Impaired Irs–1/Pi3–Kinase Signaling in Patients With Hcv: A Mechanism for Increased Prevalence of Type 2 Diabetes

Abstract

Patients with hepatitis C virus (HCV) infection have a greater risk of developing type 2 diabetes mellitus. However, the mechanism of this association is unclear. In this study, we examined the potential defects in upstream insulin signaling pathways in liver specimens obtained from nonobese/nondiabetic subjects with HCV infection. Fasting liver biopsy specimens were obtained from 42 HCV–infected subjects and 10 non–HCV–infected subjects matched for age and body mass index. Liver tissues were exposed to insulin and examined for the contents and phosphorylation/activation status of the upstream insulin signaling molecules by immunoprecipitation and Western blot analysis. HCV infection resulted in a trend toward a 2–fold to 3–fold increase in insulin receptor (IR) and insulin receptor substrate (IRS)–1 contents when compared with non–HCV. In contrast, insulin–stimulated IRS–1 tyrosine phosphorylation was decreased by 2–fold in HCV–infected subjects compared with non–HCV–infected subjects (P < .05). The observed reductions in IRS–1 tyrosine phosphorylation were accompanied by a 3.4–fold decrease in IRS–1/p85 phosphatidylinositol 3–kinase (PI3–kinase) association and a 2.5–fold decrease in IRS–1–associated PI3–kinase enzymatic activity (P < .05 vs. non–HCV).
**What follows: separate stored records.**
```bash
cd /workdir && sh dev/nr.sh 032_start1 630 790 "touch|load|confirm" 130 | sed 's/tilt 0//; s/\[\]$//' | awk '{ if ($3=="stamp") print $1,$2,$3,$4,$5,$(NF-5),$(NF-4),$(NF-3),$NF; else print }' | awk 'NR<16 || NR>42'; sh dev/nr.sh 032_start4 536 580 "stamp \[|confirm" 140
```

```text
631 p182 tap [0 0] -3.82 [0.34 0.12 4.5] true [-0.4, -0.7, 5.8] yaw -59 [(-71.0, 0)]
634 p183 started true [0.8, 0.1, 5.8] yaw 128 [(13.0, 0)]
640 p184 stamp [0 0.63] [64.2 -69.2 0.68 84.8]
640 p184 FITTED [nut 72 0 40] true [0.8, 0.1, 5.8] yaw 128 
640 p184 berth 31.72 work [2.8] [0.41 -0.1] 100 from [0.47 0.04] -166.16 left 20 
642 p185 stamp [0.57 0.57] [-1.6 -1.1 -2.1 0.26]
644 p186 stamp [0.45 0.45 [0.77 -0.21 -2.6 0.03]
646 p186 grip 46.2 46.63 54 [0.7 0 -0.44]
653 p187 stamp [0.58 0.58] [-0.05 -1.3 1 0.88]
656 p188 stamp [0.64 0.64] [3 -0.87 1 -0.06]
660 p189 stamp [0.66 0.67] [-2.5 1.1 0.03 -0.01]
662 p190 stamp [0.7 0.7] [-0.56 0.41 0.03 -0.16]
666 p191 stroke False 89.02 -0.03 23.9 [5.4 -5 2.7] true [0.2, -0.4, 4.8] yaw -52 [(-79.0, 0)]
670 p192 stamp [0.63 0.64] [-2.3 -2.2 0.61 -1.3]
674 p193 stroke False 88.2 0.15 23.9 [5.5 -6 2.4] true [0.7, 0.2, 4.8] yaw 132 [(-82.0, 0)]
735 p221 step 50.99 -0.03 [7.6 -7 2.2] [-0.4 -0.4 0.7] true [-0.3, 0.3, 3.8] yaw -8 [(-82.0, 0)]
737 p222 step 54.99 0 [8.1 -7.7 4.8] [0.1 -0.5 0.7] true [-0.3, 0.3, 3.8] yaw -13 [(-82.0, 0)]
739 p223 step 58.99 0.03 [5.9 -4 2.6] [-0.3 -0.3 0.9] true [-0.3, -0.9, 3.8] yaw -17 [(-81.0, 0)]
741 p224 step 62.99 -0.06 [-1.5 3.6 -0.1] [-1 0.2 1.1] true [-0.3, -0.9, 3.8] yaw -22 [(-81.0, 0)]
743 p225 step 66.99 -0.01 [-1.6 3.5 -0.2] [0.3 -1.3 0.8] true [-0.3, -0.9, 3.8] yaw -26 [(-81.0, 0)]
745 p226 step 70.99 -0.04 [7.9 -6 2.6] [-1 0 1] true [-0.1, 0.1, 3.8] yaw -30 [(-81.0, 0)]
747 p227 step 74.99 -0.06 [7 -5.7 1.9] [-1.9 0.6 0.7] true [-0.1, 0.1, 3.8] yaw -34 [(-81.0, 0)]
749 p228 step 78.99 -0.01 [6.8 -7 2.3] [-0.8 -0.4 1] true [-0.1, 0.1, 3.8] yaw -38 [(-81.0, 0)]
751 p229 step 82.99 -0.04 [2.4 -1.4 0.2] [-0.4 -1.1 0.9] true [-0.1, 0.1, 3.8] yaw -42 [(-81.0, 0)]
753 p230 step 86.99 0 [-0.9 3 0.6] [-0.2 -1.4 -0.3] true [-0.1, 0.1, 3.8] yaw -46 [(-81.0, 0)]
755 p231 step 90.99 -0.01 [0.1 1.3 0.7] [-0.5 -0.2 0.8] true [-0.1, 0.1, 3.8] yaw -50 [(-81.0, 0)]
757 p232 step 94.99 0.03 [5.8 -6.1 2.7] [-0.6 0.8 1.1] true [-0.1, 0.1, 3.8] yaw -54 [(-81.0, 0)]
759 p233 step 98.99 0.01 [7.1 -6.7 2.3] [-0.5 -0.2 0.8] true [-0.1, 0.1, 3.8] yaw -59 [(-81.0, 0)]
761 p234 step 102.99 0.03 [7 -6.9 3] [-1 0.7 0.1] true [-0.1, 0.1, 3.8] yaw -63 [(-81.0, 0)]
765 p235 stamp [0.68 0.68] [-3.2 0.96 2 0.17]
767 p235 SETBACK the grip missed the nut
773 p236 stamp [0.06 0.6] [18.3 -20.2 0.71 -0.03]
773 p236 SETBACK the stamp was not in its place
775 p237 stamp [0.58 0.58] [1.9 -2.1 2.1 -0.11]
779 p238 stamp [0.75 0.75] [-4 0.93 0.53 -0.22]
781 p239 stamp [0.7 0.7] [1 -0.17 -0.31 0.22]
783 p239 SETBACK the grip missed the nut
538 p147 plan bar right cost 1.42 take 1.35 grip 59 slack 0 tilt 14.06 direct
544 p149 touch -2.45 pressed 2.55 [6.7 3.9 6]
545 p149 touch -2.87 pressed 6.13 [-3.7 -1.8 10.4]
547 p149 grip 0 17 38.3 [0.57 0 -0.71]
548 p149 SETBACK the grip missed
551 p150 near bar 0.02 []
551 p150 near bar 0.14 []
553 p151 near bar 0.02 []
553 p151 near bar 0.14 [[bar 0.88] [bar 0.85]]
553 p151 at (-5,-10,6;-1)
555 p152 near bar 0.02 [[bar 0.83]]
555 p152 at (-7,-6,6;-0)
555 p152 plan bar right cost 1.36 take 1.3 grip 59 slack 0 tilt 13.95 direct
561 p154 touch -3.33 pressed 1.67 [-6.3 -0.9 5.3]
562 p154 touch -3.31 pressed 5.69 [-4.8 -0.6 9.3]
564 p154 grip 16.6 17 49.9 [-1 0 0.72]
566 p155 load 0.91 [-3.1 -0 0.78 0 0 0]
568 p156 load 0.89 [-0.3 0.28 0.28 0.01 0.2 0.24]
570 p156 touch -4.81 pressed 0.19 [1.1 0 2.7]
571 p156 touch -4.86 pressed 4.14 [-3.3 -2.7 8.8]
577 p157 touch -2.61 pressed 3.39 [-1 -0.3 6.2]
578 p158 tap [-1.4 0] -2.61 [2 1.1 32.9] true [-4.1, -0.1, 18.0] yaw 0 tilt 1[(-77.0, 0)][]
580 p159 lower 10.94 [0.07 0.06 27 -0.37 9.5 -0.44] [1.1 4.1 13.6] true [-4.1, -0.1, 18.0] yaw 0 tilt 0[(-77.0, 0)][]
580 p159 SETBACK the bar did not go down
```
This was accompanied by a marked reduction in insulin–stimulated Akt phosphorylation without any alterations in mitogen–activated protein kinase (MAPK) phosphorylation. Cellular contents of the hepatic p85 subunit of PI3–kinase were comparable between HCV–infected and non–HCV–infected subjects. In conclusion, we found that (1) HCV infection leads to a postreceptor defect in IRS–1 association with the IR and (2) insulin signaling defects in hepatic IRS–1 tyrosine phosphorylation and PI3–kinase association/activation may contribute to insulin resistance, which leads to the development of type 2 diabetes mellitus in patients with HCV infection.